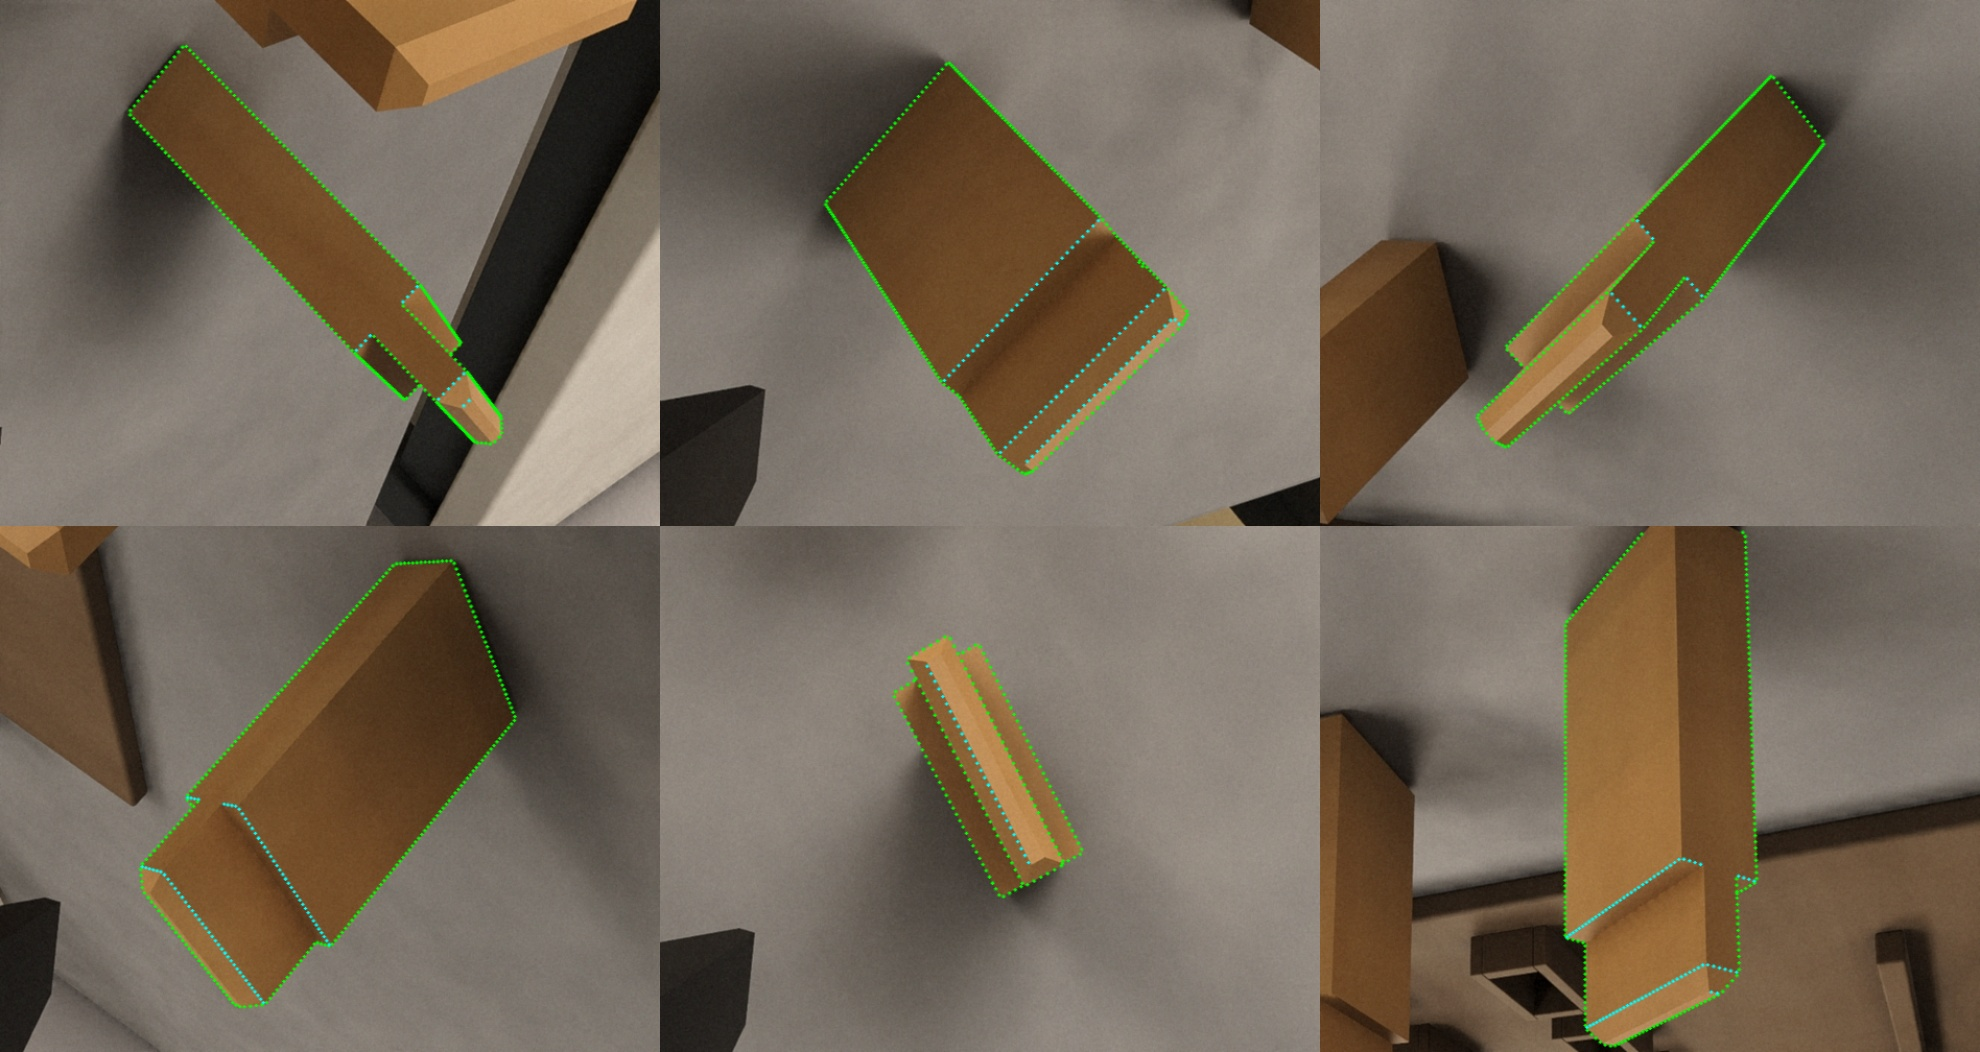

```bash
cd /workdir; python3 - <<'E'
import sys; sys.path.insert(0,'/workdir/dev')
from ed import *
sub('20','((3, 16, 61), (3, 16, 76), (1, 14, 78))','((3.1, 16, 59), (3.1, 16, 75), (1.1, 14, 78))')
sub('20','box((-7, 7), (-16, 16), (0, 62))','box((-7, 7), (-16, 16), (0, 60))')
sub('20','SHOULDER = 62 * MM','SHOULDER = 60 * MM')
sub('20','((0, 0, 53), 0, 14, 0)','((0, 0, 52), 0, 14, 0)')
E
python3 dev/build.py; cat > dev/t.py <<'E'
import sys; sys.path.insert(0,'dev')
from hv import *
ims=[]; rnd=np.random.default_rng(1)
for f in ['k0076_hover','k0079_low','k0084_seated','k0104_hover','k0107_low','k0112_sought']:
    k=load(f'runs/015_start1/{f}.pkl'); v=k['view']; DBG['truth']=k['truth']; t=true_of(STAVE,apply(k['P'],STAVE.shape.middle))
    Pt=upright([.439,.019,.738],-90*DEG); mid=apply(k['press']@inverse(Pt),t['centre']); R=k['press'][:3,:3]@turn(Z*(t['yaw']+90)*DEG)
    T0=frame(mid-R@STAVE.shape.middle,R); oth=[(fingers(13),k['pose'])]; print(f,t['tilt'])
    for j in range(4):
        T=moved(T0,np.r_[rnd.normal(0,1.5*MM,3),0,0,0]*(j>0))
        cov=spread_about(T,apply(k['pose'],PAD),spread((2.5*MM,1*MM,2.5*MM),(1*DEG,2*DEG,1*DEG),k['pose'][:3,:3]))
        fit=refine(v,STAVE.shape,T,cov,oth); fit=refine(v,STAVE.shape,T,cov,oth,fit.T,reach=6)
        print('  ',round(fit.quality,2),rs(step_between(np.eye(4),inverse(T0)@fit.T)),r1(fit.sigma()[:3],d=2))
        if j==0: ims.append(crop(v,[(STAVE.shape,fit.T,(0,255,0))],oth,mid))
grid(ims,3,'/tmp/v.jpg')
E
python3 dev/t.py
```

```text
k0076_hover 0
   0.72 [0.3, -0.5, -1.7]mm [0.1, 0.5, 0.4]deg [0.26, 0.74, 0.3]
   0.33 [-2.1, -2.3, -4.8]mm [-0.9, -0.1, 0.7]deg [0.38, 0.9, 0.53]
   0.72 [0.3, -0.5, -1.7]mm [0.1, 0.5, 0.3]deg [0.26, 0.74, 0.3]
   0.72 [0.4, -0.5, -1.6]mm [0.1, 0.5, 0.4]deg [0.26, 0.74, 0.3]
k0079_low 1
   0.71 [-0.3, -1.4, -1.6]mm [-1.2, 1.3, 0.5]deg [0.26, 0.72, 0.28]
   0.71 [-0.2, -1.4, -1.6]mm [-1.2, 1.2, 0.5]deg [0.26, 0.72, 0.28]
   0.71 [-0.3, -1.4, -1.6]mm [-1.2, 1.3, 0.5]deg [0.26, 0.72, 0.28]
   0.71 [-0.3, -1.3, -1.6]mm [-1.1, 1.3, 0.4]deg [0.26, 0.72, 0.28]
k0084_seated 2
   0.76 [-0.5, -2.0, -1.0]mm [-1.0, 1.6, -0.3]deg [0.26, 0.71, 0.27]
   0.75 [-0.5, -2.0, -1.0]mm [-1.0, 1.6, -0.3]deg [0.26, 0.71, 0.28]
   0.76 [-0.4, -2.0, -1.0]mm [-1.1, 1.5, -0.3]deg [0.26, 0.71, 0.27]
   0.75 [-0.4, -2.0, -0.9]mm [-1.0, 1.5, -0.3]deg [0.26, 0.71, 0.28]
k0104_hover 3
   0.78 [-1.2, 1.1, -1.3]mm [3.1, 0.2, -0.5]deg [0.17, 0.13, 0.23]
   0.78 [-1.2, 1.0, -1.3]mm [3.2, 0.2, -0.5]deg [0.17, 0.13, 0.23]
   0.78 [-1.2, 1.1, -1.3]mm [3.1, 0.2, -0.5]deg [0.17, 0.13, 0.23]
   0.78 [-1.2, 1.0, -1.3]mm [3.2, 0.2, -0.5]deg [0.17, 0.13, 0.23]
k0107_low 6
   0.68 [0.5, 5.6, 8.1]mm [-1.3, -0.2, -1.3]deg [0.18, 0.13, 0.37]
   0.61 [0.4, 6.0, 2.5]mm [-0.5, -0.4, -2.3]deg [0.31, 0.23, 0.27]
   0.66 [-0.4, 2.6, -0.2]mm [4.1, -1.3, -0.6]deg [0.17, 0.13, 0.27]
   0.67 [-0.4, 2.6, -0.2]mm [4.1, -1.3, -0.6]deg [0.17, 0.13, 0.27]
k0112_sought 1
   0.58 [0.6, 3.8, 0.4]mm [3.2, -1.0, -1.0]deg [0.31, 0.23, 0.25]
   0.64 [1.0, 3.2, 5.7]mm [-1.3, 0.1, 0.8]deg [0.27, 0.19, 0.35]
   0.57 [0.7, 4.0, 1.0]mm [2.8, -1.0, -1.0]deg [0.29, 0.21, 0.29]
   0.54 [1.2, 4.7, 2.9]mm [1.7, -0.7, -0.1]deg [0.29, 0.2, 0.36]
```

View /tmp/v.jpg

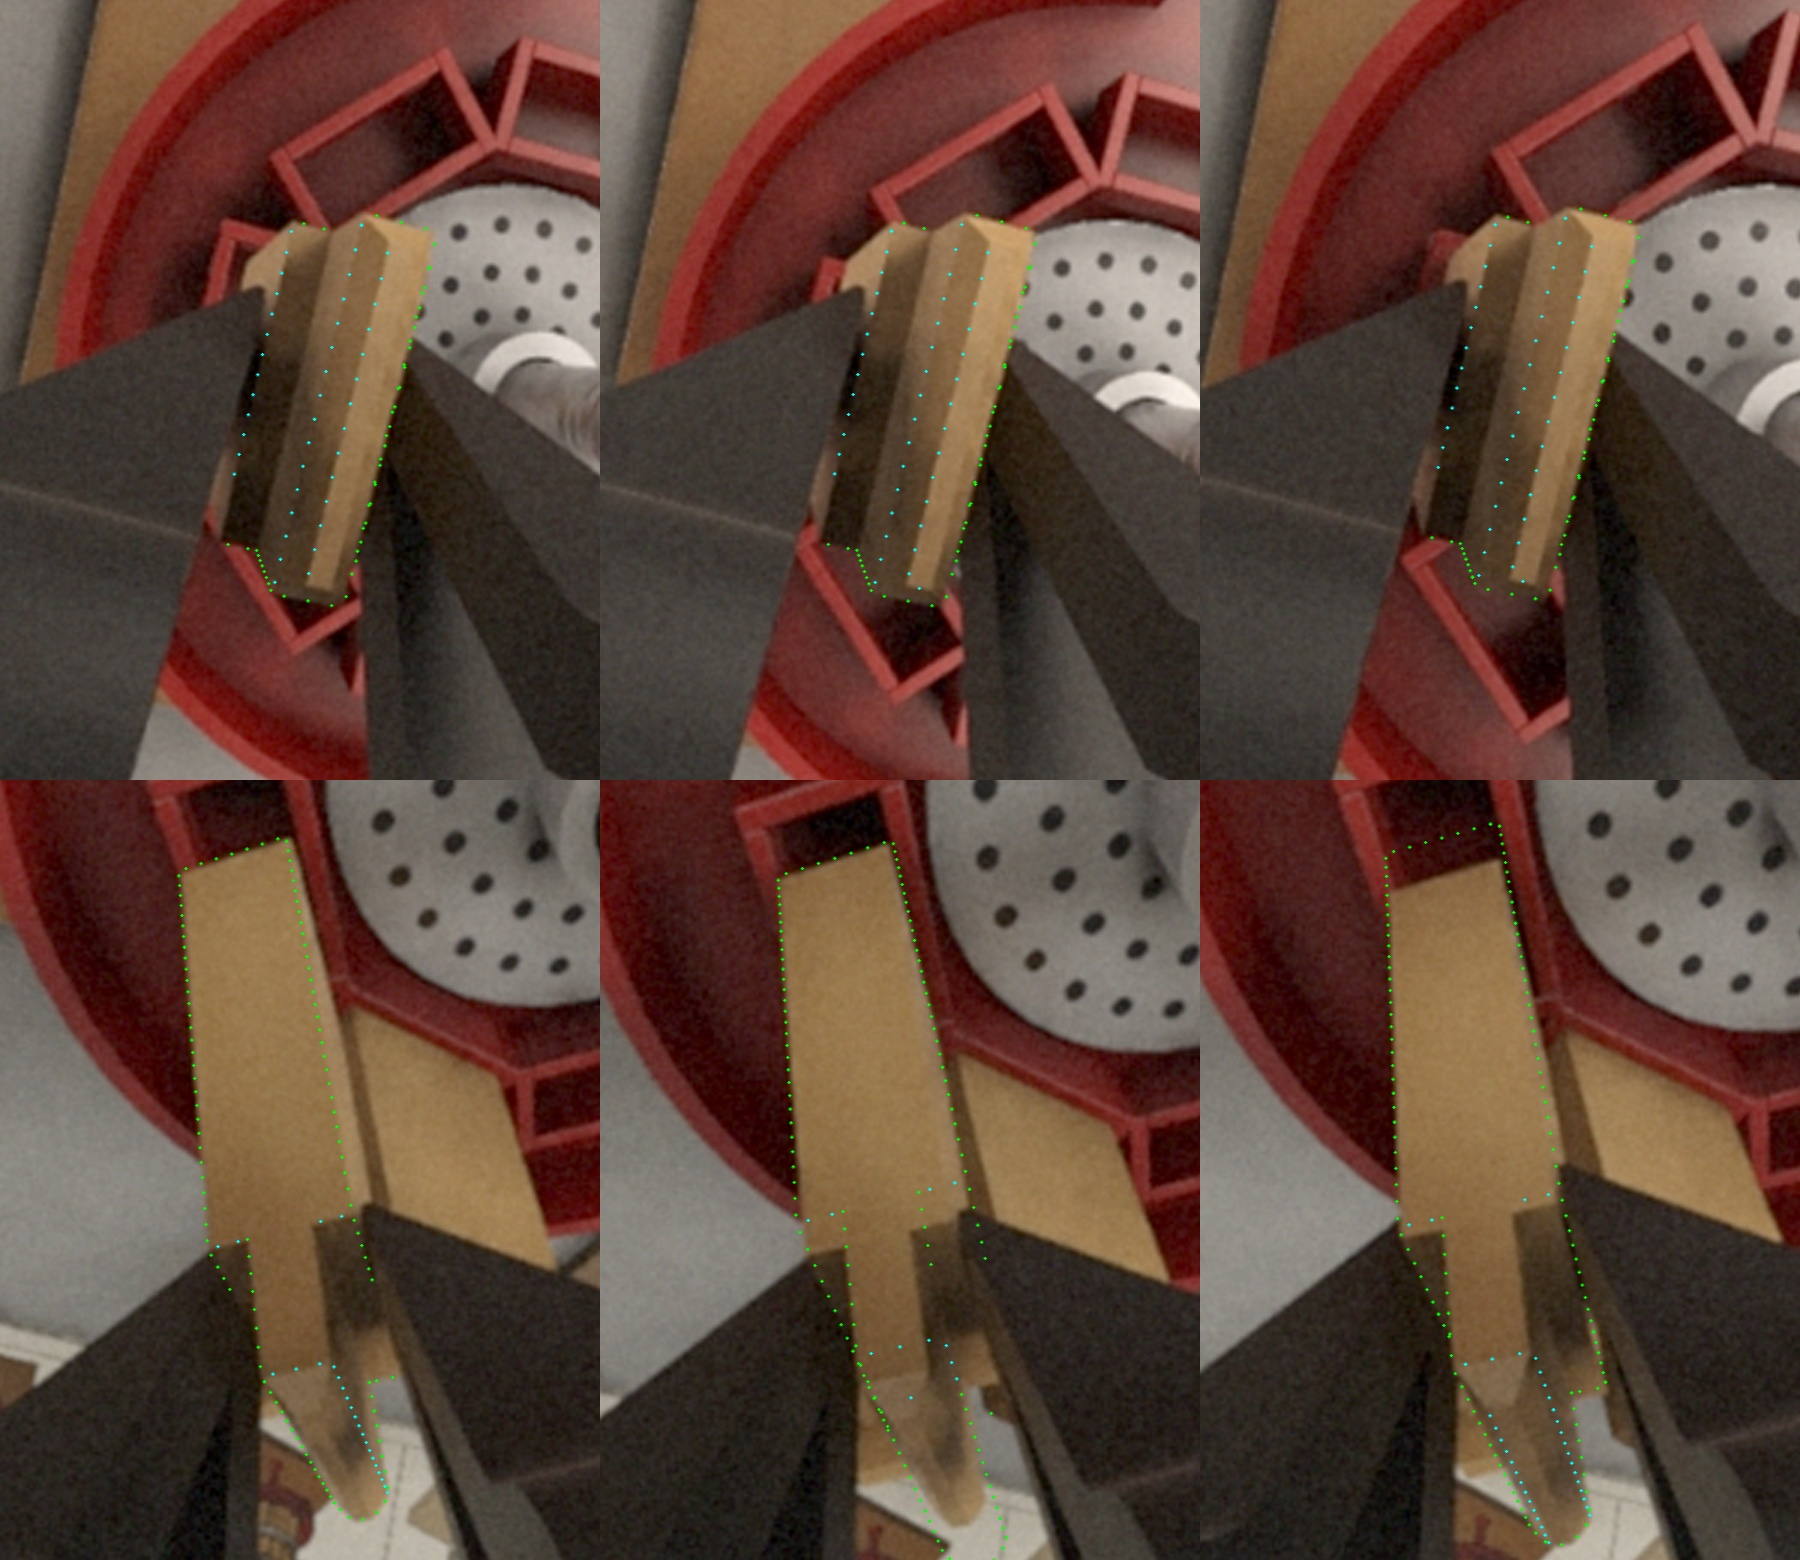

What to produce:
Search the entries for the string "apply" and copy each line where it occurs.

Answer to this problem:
    k=load(f'runs/015_start1/{f}.pkl'); v=k['view']; DBG['truth']=k['truth']; t=true_of(STAVE,apply(k['P'],STAVE.shape.middle))
    Pt=upright([.439,.019,.738],-90*DEG); mid=apply(k['press']@inverse(Pt),t['centre']); R=k['press'][:3,:3]@turn(Z*(t['yaw']+90)*DEG)
        cov=spread_about(T,apply(k['pose'],PAD),spread((2.5*MM,1*MM,2.5*MM),(1*DEG,2*DEG,1*DEG),k['pose'][:3,:3]))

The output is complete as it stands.